Nuit de fureur

(Savage Night)

  1. Little Bigger Story

    Car Bigelow, également connu sous le sobriquet de Little Bigger. Profession : tueur à gages. Signes particuliers : fait physiquement bien moins que ses trente ans, est presque aveugle, mesure un mètre cinquante, a des dents artificielles, et est atteint de la tuberculose. Sa dernière mission en date : assassiner, sans attirer l’attention, un indicateur qui va bientôt témoigner à un procès. Le plus simple semble être d’intégrer la pension de Peardale, que tient sa future victime, afin de commettre son forfait en toute quiétude. Mais sur place, l’attendent l’épouse de la balance ainsi que Ruth, jeune fille estropiée. Et ça ne constitue que le début des embêtements.

    De Jim Thompson, quasiment tout le monde connaît Le Démon dans ma peau ou encore 1275 âmes. Cet écrivain américain est l’un de ceux dont on continue de prononcer le nom avec déférence, même près de quarante ans après son décès. Ici, on retrouve une belle part des qualités et obsessions de l’auteur, mais avec une noirceur encore plus prononcée, comme s’il avait passé au tamis ses idées et mots pour n’en garder que les plus ténébreux. Cela commence avec un (anti)héros, tueur décomplexé qui s’apprête à remplir son contrat et finit par tomber, d’une certaine manière, sous la coupe de deux femmes, dont l’une est un peu son écho physique féminin. Ici, tout y est souillé, immoral, à la limite du grotesque. Ça boit, ça fume, ça tire des plans sur la comète en se promettant de grandes virées une fois la mission – rien de moins que l’homicide d’un être humain – réalisée. Et, à défaut de la moindre action tout au long de ce récit, on finit par se complaire dans cette fange fétide, peuplée également de personnages retors et inquiétants comme Le Patron, commanditaire de Carl, ou La Gnôle, sous-fifre en mal de reconnaissance. Et ce presque huis clos entre gens de fort mauvaise compagnie s’achève, comme il se doit dans tout roman noir, par une rédemption ou une déchéance. Ici, ça sera la chute. Brutale. À coups de hache. Dans la claustration d’une trappe. Tandis que des chèvres hurlent. Il y a parfois des épilogues si emportés et criards qu’ils parviennent, en quelques pages, à pallier de longs instants en apparence lénitifs et muets, alors que la violence s’exprime parfois ainsi, par des berceuses captieuses et des silences sournois. Assurément, celui de cet ouvrage en constitue l’un des plus vibrants exemples.

    Certains romans ne cherchent pas nécessairement à séduire.

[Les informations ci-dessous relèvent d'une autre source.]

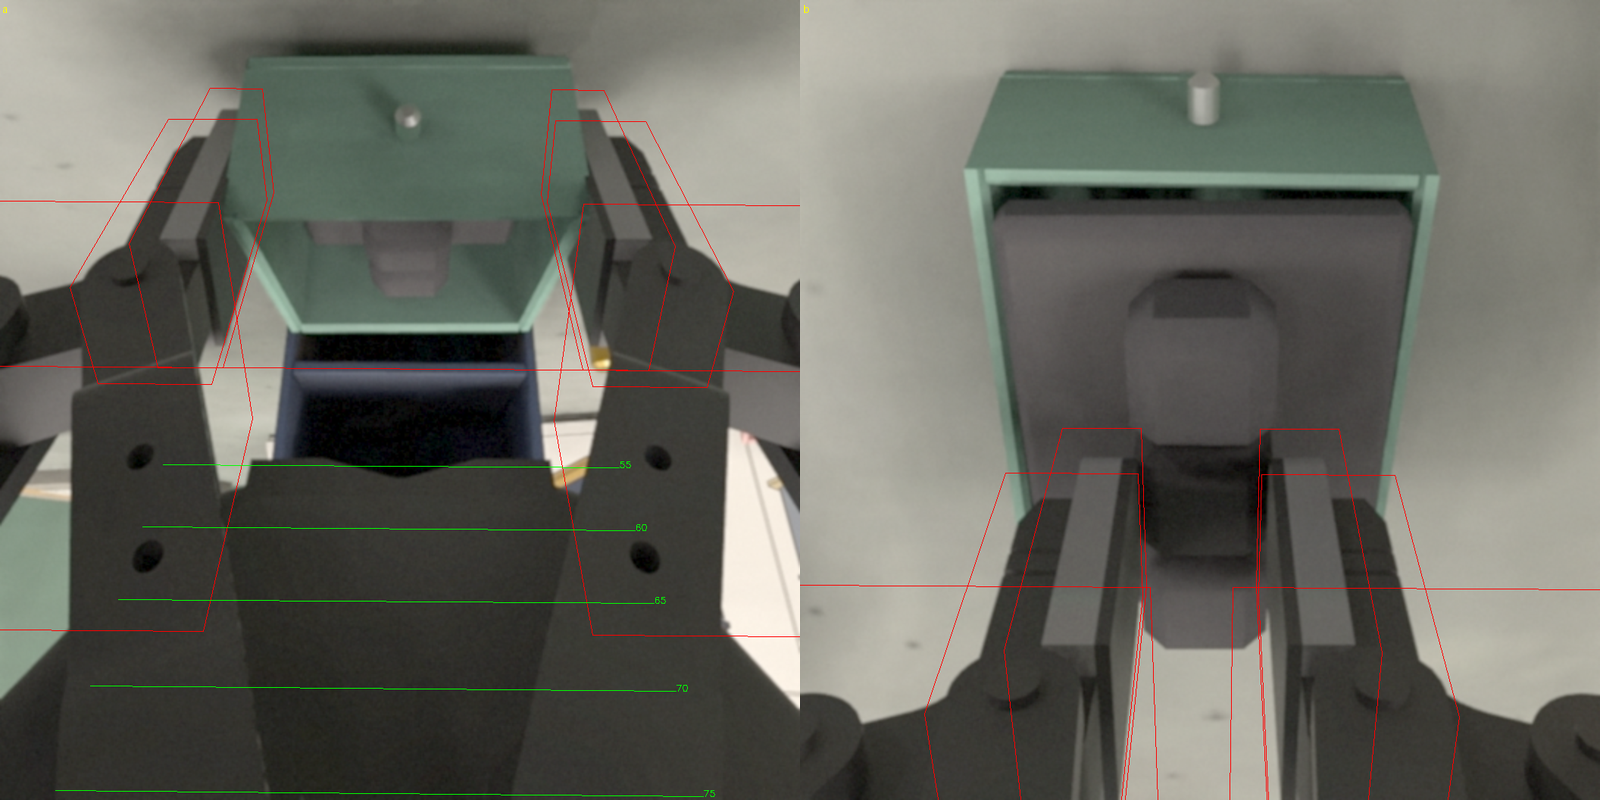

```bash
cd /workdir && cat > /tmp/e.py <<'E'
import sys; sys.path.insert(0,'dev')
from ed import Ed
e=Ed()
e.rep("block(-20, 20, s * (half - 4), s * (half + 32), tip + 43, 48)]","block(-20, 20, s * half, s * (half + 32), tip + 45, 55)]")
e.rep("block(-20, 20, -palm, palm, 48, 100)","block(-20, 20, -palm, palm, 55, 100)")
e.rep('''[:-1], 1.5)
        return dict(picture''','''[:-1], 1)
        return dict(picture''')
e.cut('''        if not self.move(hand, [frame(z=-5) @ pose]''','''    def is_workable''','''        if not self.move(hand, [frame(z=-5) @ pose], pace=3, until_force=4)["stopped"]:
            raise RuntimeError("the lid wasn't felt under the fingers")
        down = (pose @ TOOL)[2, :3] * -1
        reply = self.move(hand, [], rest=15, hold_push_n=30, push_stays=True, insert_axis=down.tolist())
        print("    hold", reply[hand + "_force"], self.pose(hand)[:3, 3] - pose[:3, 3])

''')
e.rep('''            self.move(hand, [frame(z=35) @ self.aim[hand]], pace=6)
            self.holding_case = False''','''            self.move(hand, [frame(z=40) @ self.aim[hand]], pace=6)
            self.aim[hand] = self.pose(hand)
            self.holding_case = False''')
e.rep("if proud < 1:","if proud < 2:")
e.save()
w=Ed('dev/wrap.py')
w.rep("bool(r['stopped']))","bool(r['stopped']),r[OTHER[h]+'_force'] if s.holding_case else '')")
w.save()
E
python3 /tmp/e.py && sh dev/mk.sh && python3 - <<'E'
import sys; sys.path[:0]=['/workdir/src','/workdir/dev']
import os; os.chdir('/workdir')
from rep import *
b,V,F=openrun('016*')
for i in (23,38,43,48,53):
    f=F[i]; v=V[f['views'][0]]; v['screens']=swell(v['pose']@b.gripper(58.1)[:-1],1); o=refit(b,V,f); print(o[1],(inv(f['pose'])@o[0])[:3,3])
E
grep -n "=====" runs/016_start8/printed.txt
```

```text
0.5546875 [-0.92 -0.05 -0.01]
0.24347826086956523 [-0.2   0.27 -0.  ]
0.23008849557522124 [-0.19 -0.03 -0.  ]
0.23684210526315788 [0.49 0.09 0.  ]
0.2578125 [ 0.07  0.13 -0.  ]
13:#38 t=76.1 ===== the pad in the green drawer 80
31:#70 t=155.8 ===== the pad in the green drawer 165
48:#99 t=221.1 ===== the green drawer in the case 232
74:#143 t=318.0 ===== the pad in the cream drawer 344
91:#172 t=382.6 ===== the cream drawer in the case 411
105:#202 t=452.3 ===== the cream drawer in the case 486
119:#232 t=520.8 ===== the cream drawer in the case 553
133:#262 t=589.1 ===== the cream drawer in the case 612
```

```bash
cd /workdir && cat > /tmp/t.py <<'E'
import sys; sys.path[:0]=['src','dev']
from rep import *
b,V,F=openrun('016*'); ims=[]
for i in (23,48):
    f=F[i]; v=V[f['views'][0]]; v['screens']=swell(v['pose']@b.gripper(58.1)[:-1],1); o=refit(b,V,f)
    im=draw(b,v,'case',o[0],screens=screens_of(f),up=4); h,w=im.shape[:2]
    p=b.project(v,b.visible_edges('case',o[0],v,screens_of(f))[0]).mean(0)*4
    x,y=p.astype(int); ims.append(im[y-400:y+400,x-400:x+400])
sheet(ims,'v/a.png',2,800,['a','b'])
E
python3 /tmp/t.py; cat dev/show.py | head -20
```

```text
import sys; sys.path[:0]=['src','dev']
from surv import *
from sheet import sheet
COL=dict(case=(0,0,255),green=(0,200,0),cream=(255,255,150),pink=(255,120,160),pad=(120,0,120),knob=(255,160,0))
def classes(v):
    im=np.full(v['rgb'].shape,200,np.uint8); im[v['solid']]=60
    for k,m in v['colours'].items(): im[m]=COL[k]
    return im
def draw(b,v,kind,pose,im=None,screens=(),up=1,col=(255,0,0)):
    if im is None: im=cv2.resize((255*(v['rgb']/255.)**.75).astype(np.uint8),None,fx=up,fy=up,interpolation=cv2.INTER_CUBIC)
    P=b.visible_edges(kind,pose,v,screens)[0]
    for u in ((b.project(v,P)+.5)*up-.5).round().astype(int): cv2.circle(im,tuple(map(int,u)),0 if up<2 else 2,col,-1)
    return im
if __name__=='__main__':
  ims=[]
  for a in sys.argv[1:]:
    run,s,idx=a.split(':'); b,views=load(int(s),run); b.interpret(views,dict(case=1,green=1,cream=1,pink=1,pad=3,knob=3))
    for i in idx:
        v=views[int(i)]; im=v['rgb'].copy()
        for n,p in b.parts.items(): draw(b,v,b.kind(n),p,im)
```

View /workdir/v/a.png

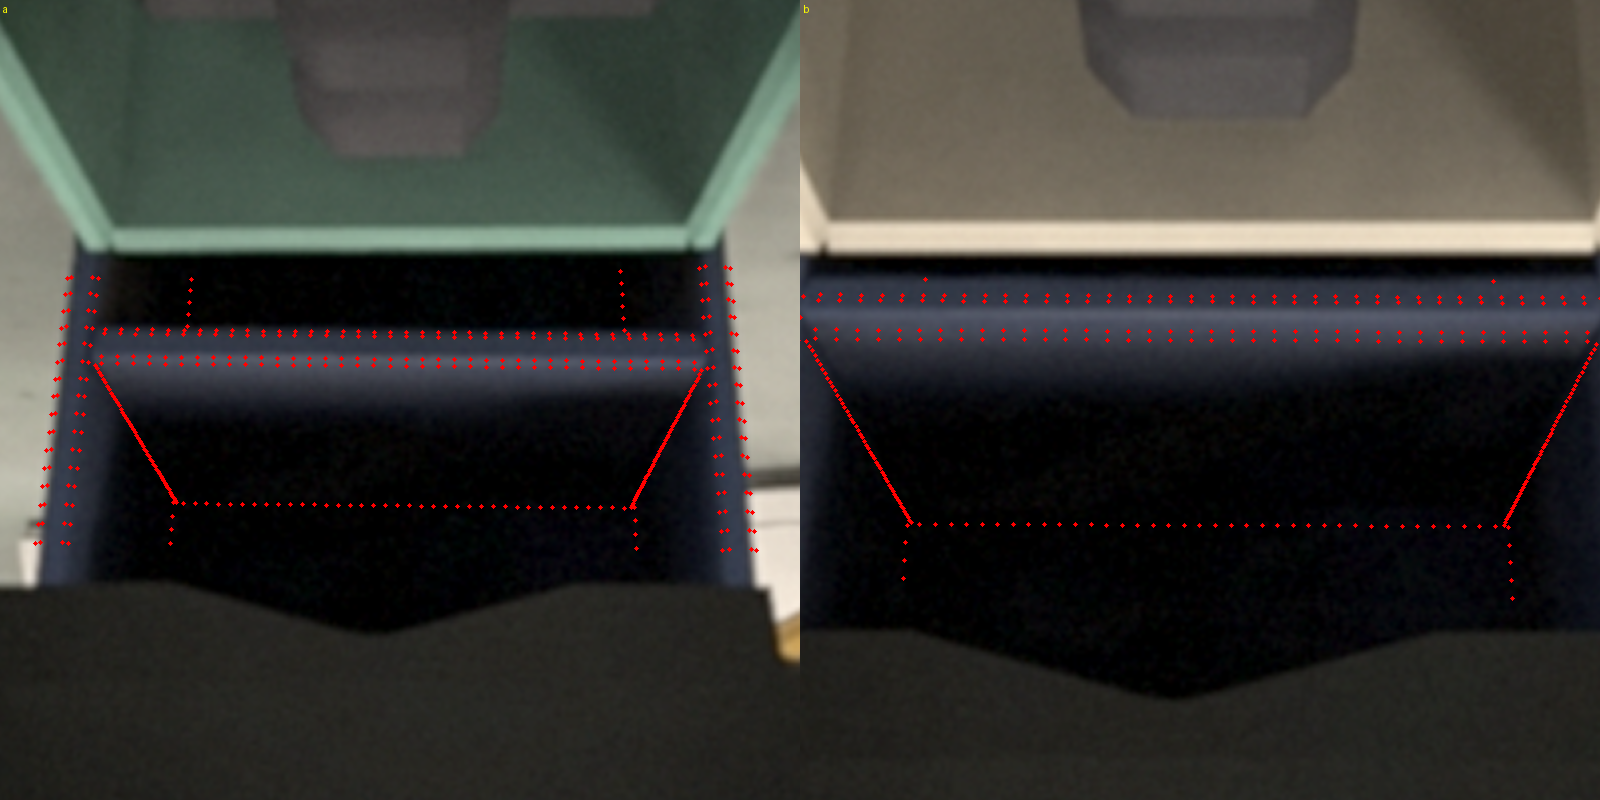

Ils produisent leur matériau brut, mal taillé et volontairement rêche, à la face du lecteur, non par arrogance ou paresse mais pour mieux mettre en exergue les affres de l’âme humaine et les hantises de son auteur. C’en est ici le cas typique avec cette œuvre plutôt méconnue de Jim Thompson. Le noir s’y fait couleur, avec ses nuances de désespoir et de finitude, au sens très large du terme. Probablement pas l’œuvre la plus accessible de Jim Thompson, et c’est peut-être en cela qu’elle en devient fondamentale.